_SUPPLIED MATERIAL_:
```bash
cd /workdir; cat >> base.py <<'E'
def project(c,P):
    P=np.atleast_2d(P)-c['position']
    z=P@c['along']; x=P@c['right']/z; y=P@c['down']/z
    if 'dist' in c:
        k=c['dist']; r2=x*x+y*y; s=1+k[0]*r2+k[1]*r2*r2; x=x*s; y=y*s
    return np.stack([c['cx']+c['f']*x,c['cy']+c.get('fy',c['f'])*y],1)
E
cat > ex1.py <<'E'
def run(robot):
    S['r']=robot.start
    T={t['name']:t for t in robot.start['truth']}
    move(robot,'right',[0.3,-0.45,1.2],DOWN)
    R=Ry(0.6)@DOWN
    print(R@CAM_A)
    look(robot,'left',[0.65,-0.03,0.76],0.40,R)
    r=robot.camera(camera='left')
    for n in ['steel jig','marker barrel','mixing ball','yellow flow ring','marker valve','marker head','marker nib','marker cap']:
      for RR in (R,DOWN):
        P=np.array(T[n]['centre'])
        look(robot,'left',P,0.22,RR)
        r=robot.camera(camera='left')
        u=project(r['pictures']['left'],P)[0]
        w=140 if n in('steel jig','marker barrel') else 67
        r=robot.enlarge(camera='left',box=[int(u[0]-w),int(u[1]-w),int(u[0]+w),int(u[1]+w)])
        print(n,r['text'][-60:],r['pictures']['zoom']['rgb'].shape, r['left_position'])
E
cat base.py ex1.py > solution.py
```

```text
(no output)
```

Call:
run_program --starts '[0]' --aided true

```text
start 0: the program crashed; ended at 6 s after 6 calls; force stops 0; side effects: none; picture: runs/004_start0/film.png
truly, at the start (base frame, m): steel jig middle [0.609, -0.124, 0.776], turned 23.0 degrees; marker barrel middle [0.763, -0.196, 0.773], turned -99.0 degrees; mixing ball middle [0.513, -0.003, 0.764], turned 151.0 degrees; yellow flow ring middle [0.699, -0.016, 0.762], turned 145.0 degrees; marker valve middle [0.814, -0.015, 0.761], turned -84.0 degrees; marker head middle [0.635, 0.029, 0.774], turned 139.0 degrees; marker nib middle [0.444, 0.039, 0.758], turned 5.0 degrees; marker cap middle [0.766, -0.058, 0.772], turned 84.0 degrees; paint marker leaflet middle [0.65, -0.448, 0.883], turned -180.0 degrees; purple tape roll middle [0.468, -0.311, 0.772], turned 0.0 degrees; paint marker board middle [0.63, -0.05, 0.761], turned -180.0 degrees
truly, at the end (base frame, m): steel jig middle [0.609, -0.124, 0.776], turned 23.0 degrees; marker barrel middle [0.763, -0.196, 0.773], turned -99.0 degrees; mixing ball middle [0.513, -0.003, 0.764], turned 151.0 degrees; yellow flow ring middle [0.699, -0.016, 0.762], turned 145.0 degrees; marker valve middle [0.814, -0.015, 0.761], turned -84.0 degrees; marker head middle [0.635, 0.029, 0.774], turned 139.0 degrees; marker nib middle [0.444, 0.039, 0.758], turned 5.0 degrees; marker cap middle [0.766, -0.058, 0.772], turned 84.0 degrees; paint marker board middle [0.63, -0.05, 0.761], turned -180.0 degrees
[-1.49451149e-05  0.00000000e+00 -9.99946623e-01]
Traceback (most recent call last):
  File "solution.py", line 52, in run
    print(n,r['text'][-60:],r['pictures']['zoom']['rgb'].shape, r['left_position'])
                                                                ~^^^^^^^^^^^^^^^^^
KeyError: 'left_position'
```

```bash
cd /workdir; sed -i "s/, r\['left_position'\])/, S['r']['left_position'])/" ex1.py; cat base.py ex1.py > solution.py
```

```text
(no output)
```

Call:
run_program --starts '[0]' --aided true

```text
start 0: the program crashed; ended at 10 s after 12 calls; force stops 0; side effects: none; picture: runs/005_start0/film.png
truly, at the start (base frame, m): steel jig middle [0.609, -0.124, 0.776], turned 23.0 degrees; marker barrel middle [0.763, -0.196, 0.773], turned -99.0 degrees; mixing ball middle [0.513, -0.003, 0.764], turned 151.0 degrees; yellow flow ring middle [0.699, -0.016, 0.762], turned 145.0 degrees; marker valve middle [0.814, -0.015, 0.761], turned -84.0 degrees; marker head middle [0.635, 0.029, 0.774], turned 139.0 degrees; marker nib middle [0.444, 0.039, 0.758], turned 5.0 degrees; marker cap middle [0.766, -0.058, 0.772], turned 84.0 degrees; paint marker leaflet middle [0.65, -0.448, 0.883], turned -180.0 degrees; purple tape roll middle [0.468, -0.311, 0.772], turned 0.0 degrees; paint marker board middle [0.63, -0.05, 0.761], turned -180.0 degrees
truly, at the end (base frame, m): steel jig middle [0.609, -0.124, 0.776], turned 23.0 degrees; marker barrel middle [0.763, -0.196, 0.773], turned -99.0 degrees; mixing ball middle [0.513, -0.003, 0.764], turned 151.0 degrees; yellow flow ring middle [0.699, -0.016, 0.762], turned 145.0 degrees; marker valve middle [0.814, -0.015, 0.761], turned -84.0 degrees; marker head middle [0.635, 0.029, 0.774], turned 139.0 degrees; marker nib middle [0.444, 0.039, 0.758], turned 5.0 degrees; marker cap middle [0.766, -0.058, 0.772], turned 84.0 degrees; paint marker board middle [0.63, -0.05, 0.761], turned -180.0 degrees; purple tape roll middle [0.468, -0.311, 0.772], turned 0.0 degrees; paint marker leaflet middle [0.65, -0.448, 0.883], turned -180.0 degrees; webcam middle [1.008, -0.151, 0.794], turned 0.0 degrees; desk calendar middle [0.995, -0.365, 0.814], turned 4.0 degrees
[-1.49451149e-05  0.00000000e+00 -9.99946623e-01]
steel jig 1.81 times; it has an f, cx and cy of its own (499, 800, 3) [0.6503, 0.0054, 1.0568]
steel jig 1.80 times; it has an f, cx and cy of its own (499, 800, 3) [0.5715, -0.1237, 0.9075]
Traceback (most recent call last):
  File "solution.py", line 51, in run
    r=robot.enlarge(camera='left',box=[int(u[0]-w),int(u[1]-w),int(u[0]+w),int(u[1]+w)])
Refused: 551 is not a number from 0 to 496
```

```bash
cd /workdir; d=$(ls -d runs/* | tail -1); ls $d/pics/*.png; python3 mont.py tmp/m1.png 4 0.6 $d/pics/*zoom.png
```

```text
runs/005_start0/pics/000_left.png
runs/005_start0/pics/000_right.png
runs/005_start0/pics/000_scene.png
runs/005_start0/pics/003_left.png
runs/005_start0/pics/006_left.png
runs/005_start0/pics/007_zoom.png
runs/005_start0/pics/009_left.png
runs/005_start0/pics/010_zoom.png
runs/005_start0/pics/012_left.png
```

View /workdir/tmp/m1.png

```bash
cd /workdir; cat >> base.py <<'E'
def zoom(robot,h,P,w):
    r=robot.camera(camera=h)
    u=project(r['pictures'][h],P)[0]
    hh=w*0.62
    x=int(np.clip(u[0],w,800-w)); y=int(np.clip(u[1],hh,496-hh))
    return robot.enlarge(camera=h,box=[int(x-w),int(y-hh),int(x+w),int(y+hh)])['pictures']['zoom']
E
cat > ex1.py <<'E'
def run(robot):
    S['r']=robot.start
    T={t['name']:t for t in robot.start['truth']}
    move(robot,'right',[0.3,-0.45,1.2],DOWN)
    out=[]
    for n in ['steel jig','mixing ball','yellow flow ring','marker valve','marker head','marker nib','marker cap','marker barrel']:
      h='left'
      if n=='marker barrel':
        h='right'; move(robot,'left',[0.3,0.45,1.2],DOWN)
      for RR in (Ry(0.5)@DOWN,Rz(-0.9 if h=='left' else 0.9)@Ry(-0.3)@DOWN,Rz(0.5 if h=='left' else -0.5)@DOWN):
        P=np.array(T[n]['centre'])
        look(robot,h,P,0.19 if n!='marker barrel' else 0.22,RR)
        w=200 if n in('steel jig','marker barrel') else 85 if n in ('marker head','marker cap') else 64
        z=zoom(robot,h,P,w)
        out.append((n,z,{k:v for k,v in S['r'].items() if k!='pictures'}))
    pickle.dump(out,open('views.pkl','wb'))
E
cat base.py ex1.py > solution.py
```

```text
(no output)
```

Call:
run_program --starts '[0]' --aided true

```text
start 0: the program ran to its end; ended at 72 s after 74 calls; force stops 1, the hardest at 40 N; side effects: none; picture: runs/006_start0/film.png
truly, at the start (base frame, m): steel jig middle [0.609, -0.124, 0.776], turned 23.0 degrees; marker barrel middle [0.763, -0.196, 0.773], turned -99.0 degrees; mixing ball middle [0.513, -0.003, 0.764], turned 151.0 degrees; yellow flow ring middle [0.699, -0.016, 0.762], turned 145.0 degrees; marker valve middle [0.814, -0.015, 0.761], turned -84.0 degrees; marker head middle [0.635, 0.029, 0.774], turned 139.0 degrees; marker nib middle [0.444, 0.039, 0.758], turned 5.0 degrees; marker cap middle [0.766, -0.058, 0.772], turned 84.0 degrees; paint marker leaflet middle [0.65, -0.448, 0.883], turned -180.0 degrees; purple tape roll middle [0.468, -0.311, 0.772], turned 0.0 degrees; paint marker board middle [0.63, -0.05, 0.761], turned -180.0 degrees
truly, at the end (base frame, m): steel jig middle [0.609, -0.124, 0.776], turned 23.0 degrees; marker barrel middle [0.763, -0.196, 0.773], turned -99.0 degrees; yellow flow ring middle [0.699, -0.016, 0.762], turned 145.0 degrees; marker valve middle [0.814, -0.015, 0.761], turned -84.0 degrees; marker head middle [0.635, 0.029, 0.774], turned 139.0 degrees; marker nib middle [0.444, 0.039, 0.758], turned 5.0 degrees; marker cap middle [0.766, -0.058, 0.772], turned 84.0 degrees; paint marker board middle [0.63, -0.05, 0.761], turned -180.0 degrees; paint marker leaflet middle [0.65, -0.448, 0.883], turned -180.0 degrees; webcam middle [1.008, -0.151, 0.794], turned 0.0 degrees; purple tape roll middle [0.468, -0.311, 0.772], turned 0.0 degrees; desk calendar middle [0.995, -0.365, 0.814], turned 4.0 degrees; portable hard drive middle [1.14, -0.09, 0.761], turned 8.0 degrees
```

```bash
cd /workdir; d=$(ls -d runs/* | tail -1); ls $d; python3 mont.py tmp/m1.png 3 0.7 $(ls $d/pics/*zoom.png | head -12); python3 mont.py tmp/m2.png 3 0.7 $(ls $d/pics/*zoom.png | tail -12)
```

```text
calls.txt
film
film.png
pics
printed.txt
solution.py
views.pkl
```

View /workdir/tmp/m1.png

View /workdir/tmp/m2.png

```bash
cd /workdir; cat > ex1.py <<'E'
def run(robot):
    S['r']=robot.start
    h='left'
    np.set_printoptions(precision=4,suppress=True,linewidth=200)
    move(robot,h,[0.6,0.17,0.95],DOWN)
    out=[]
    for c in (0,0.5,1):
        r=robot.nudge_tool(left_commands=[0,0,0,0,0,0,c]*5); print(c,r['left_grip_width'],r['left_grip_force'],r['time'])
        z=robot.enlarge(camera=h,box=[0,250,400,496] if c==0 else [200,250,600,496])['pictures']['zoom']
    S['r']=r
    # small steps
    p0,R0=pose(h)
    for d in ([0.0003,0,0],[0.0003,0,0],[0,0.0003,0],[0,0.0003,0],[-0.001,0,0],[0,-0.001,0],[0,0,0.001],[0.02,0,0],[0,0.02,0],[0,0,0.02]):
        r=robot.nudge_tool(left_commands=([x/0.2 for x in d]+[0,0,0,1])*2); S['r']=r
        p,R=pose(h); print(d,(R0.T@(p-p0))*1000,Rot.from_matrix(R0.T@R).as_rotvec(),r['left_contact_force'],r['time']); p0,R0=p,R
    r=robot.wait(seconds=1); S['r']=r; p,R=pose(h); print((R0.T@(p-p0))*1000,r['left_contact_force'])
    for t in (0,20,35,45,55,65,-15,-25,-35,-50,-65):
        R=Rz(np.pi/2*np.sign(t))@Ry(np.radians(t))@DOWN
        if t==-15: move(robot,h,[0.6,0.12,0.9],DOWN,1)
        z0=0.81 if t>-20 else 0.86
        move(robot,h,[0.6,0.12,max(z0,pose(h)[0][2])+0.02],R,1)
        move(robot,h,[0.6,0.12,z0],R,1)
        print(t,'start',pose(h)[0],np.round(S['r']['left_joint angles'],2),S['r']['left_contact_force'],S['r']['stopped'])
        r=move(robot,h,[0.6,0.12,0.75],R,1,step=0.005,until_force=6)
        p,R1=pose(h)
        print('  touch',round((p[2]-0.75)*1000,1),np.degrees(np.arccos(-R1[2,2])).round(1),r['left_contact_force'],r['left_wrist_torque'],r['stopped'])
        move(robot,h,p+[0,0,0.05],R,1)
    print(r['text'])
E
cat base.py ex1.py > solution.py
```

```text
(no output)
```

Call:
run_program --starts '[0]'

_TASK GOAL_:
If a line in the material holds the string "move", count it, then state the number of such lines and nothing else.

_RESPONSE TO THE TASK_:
9